Sam McCall via cfe-commits cfe-commits at lists.llvm.org
Tue Oct 17 14:20:22 PDT 2023


================
@@ -0,0 +1,50 @@
+.. title:: clang-tidy - misc-coroutine-hostile-raii
+
+misc-coroutine-hostile-raii
+====================
+
+Detects when objects of certain hostile RAII types persists across suspension
+points in a coroutine. Such hostile types include scoped-lockable types and
+types belonging to a configurable denylist.
+
+Some objects require that they be destroyed on the same thread that created them. 
+Traditionally this requirement was often phrased as "must be a local variable",
+under the assumption that local variables always work this way. However this is
+incorrect with C++20 coroutines, since an intervening ``co_await`` may cause the
+coroutine to suspend and later be resumed on another thread.
+
+The lifetime of an object that requires being destroyed on the same thread must 
+not encompass a ``co_await`` or ``co_yield`` point.

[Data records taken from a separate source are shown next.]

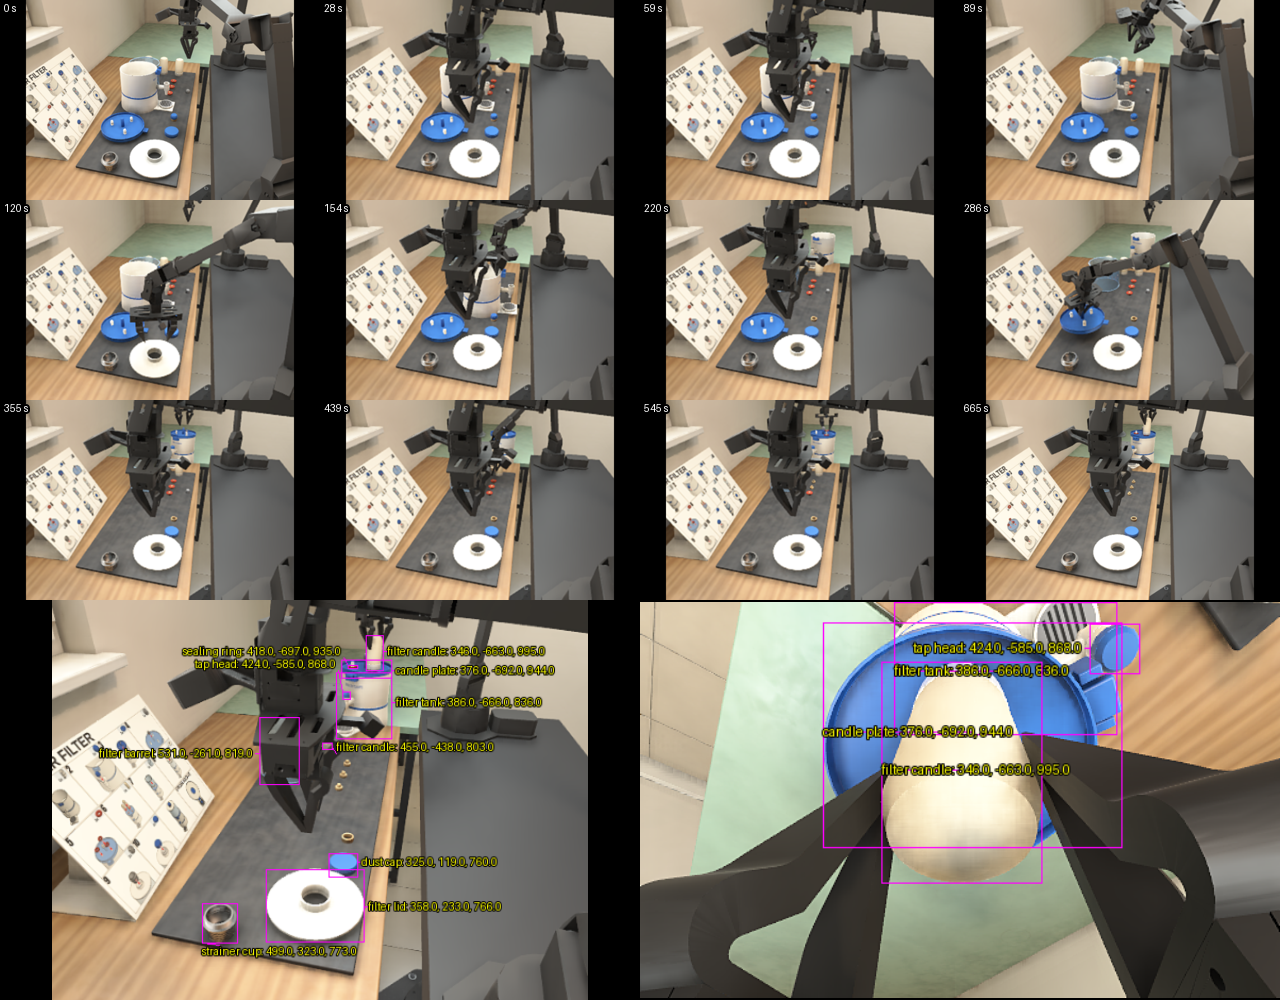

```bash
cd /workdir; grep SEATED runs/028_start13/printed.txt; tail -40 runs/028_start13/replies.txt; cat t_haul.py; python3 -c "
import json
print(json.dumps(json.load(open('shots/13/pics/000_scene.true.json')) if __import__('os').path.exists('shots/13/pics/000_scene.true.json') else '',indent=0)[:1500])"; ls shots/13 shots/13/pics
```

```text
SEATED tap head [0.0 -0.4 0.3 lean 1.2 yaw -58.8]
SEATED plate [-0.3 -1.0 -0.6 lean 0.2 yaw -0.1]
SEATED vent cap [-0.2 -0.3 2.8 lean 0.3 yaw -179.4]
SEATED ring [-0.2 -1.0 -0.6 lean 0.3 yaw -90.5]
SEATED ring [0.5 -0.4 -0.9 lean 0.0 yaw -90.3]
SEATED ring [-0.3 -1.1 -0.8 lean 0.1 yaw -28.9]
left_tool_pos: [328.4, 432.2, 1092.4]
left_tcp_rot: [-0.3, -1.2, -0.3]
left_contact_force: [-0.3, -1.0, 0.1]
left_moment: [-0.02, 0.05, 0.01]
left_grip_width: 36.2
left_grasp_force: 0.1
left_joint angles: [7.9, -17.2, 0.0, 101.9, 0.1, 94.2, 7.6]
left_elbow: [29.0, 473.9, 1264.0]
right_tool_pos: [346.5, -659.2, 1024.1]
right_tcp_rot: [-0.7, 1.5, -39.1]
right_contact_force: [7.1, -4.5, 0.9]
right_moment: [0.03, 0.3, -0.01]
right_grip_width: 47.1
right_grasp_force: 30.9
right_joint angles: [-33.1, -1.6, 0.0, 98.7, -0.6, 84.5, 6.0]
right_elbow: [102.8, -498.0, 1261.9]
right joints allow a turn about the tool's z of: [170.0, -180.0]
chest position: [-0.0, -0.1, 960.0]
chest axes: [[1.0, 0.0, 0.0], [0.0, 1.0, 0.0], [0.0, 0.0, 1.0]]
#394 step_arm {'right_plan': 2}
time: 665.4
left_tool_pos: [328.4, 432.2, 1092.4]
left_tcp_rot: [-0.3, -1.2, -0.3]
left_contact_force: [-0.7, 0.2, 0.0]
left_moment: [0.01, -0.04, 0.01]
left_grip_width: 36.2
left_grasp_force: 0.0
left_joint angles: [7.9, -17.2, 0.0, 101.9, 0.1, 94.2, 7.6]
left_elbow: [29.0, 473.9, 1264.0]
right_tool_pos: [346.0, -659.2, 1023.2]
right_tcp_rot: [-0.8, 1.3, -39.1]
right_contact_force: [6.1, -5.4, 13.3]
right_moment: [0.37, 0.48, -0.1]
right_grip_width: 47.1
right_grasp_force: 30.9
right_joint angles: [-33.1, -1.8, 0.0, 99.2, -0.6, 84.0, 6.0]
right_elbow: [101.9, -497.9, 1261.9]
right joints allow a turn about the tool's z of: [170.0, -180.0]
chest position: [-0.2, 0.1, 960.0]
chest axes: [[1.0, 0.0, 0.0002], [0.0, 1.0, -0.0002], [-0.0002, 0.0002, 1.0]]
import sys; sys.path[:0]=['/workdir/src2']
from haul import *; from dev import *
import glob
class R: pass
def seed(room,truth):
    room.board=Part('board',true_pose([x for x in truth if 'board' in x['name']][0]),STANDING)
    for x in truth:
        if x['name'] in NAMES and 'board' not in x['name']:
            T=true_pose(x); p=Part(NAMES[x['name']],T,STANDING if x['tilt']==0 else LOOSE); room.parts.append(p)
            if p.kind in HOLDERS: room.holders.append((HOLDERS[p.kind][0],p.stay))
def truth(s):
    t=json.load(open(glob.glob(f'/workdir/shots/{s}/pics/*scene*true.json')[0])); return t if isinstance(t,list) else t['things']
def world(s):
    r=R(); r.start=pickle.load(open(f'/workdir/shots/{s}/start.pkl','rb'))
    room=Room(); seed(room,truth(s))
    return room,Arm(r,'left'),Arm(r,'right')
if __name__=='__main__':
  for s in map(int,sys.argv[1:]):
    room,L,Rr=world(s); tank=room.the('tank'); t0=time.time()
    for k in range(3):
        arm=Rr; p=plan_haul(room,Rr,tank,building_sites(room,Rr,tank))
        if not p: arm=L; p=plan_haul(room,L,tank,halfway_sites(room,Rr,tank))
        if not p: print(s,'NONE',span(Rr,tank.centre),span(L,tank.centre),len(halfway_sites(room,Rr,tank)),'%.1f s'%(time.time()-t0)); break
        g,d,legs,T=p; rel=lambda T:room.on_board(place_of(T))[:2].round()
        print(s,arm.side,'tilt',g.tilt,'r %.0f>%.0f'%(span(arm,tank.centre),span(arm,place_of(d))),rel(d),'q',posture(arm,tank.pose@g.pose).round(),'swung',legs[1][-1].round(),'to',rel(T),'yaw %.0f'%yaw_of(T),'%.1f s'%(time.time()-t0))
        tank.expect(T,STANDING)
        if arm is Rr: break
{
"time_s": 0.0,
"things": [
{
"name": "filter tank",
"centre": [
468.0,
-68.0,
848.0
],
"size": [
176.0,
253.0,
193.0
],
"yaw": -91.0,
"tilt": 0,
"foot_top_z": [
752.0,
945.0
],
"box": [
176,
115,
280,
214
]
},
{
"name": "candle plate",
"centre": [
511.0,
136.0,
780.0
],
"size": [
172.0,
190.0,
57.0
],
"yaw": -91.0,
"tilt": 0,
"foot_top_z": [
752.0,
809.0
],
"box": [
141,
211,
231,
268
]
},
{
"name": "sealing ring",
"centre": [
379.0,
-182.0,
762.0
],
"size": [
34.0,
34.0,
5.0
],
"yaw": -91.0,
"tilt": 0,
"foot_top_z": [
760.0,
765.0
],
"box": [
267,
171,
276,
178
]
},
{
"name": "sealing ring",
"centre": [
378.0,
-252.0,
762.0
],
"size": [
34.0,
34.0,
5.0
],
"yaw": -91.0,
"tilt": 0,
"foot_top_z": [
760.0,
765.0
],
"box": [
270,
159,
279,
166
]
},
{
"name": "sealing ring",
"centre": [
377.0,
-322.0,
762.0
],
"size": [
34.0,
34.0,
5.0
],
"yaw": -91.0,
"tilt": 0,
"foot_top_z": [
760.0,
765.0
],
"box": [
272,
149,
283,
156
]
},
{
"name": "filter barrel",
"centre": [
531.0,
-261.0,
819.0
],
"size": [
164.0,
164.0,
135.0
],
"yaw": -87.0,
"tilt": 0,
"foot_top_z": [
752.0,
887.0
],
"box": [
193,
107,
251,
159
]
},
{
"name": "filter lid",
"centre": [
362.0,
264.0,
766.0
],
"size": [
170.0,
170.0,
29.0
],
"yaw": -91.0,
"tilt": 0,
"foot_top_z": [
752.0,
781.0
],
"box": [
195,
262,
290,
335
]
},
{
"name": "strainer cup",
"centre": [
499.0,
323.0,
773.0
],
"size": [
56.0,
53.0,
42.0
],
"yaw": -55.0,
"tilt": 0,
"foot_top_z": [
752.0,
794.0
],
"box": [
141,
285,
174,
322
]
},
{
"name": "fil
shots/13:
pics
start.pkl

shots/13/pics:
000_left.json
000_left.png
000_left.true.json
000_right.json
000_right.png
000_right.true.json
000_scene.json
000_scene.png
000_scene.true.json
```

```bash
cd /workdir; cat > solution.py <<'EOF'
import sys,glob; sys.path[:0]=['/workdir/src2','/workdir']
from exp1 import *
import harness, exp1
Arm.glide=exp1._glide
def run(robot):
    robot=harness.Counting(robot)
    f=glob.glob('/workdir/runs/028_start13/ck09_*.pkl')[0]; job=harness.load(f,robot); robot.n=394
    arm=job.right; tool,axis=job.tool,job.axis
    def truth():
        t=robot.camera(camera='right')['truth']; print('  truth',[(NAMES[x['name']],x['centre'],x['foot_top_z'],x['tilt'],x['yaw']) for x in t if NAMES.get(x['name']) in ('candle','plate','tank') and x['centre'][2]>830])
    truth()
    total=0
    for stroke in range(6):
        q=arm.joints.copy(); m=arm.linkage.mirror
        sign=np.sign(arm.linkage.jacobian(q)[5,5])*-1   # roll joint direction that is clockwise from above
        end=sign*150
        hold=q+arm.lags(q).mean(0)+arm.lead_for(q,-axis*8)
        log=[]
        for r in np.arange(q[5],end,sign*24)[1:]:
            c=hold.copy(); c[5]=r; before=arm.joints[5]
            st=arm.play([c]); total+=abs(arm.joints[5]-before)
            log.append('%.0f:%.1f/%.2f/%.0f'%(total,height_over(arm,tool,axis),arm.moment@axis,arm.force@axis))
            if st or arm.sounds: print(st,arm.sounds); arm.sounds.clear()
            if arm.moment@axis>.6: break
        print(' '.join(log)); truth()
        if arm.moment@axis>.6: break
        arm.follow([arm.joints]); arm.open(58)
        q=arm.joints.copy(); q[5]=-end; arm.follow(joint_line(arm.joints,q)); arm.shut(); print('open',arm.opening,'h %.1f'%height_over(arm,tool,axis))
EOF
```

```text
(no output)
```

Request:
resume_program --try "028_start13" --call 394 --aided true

If you create/destroy an object,
+you must do so without allowing the coroutine to suspend in the meantime.
+
+Following types are considered as hostile:
+
+ - Scoped-lockable types: A scoped-lockable object persisting across a suspension
+ point is problematic as the lock held by this object could be unlocked by a 
+ different thread. This would be undefined behaviour.
+ This includes all types annotated with the ``scoped_lockable`` attribute.
----------------
sam-mccall wrote:

is it worth mentioning that/why `unique_lock` is ignored?